На самом деле ничего тут особо тайного нет: руководство МГУ, вот кто меня продвигает. Но пусть помечется среди разных версий, зачем мне ему жизнь облегчать. Он мне явно не друг.
— У Ростислава к тому же великолепные перспективы в плане международных контактов… — мужчина изо всех сил пытается поддерживать бодрость и несгибаемость духа.
— Сколько иностранных языков он знает?
— Два, — отвечает уже мажор. — Английский и… японский.
Второй язык называет с явственной гордостью. Он прав, есть чем гордиться. И толику уважения в моём взгляде воспринимает как должное.
— Здорово, — соглашаюсь с его гордостью и тут же опускаю его на землю или ниже: — Я знаю четыре: английский, французский, немецкий и корейский.
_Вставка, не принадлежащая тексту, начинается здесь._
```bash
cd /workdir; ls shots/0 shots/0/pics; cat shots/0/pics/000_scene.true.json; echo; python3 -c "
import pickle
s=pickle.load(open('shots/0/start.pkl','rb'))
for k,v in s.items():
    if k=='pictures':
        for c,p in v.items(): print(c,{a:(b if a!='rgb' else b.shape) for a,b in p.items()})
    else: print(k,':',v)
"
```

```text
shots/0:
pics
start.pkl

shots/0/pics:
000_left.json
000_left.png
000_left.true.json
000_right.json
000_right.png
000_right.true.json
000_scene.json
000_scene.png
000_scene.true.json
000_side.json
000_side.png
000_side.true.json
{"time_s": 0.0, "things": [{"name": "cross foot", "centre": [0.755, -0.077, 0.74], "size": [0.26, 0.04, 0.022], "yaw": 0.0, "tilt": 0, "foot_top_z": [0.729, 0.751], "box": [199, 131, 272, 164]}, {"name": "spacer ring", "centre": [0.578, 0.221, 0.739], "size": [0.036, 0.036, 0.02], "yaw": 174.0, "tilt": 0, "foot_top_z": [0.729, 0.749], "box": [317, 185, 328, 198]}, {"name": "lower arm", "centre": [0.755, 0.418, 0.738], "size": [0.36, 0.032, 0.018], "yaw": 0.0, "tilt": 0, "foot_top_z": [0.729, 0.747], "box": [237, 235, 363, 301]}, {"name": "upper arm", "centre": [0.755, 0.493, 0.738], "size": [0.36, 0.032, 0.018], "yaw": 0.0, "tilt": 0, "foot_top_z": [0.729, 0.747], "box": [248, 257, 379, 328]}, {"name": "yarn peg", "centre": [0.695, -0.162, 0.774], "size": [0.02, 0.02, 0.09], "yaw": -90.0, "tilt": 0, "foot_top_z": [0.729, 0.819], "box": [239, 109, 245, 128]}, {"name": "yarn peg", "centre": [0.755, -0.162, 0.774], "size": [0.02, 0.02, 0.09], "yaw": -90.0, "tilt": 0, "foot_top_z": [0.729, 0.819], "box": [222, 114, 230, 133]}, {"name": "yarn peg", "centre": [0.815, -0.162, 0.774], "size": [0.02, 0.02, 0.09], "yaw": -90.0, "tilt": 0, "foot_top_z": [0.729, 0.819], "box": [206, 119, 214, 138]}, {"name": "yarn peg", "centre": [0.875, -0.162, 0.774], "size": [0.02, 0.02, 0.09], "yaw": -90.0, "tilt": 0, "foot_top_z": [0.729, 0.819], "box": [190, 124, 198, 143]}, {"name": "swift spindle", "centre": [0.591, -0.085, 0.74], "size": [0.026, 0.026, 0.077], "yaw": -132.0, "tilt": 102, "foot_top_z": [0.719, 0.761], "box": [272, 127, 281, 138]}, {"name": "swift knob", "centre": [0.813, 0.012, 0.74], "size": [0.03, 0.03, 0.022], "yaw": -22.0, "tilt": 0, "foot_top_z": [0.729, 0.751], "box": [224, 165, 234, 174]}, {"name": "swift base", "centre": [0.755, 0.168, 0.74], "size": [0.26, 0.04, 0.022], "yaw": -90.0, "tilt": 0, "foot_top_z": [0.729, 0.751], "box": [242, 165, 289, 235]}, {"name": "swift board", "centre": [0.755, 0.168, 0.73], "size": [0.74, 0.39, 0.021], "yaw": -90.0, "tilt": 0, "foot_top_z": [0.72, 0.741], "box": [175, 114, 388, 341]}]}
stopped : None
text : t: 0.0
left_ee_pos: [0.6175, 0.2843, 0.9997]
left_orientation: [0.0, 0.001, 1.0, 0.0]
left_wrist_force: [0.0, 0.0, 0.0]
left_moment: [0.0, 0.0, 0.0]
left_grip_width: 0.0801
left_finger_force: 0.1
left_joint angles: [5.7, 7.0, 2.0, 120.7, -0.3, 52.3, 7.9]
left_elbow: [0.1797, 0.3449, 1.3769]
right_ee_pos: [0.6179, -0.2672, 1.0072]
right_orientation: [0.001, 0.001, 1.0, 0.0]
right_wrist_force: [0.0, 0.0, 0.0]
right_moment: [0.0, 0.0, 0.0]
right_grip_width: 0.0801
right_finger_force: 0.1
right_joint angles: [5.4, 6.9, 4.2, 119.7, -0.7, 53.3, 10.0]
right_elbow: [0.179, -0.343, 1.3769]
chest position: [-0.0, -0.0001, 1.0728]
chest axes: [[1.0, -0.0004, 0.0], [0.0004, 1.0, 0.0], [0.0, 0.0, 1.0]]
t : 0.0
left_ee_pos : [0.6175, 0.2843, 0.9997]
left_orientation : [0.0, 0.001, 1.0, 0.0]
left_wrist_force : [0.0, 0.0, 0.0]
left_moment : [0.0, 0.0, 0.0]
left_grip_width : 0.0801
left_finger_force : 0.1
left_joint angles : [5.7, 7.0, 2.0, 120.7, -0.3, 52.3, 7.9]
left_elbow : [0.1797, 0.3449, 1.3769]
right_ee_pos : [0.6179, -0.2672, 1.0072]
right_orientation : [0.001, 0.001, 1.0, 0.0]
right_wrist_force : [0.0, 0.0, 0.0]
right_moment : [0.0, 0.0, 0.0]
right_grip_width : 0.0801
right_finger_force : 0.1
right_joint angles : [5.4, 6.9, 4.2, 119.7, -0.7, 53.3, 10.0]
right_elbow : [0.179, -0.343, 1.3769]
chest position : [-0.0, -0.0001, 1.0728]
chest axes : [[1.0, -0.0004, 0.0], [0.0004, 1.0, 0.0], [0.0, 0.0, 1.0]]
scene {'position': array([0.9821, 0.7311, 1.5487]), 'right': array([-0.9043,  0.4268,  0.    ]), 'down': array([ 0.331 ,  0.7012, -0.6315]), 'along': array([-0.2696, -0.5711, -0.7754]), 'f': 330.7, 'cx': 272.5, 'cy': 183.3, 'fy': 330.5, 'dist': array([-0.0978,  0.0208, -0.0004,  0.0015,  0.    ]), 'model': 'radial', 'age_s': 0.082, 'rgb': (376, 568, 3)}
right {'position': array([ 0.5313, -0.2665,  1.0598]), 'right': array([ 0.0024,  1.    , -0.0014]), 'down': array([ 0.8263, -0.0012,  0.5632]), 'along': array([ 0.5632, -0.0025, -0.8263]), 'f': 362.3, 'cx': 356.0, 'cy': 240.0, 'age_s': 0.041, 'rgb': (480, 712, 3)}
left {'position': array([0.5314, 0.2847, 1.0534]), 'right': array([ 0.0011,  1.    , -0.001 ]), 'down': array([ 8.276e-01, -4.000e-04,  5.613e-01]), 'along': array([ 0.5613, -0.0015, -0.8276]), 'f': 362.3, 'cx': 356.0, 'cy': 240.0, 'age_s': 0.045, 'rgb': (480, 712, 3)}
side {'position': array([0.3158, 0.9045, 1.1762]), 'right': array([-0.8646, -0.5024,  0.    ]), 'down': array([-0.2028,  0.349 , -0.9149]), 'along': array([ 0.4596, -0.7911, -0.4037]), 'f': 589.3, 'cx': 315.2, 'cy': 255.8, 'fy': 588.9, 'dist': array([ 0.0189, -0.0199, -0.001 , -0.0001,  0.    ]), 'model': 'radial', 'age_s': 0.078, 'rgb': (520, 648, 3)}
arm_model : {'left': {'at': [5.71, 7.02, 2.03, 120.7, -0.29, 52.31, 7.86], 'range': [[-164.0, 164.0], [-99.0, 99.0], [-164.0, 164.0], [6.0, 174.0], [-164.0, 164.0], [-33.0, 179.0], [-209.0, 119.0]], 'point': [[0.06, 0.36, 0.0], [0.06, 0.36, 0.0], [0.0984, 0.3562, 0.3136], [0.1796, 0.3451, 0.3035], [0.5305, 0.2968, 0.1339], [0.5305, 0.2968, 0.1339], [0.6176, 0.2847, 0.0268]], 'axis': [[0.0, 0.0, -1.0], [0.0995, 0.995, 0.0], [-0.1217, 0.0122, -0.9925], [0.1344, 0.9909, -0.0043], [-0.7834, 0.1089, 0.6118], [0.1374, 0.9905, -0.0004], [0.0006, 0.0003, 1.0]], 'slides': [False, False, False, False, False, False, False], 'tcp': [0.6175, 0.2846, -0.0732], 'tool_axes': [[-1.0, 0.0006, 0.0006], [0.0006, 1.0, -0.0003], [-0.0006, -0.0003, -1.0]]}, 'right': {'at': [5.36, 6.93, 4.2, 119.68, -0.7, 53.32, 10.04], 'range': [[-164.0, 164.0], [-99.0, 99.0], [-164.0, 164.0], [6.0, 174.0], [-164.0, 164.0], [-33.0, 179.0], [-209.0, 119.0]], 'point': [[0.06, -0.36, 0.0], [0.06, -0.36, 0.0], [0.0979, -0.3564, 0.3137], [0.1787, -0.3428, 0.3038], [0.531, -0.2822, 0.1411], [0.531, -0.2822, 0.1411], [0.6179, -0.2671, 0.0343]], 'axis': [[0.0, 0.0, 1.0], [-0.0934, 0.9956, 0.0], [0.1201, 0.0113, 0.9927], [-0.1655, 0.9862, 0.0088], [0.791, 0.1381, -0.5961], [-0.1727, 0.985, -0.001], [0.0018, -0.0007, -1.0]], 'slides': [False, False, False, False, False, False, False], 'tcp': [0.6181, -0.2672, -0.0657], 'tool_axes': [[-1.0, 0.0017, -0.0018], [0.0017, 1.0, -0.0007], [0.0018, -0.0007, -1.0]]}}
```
Корейский язык пока не сертифицировал, но реальному общению это обстоятельство не мешает, как вы понимаете.
Продолжаю после паузы, в которую слегка потрясённые собеседники не сумели вклиниться:
— Видите ли, в чём дело: японский язык сейчас абсолютно неактуален. Дипломатические и экономические отношения между нашими странами в фазе заморозки. Зато отношения с КНДР стремятся к статусу «замечательно». Южная Корея тоже не торопится побить с нами горшки. Английский? Это совсем уж не дефицитное умение.
Опять они теряют темп.
— Я к чему это говорю? К тому, Анатолий Леонидович, что не вижу никаких профессиональных преимуществ у вашего протеже. Недостатки вижу. О космонавтике, её проблемах, технологических и других, если есть какие-то представления, то на уровне обывательских. Профильного образования у Ростислава нет. План и пути развития Агентства? Тоже пусто, правда? Итак, — мой голос становится жёстче примерно на грамм, но замминистра это чувствует, вижу, — повторяю вопрос: зачем нам зиц-председатель? Или конкретно: зачем нам ваш Ростислав? Что он у нас делать-то будет?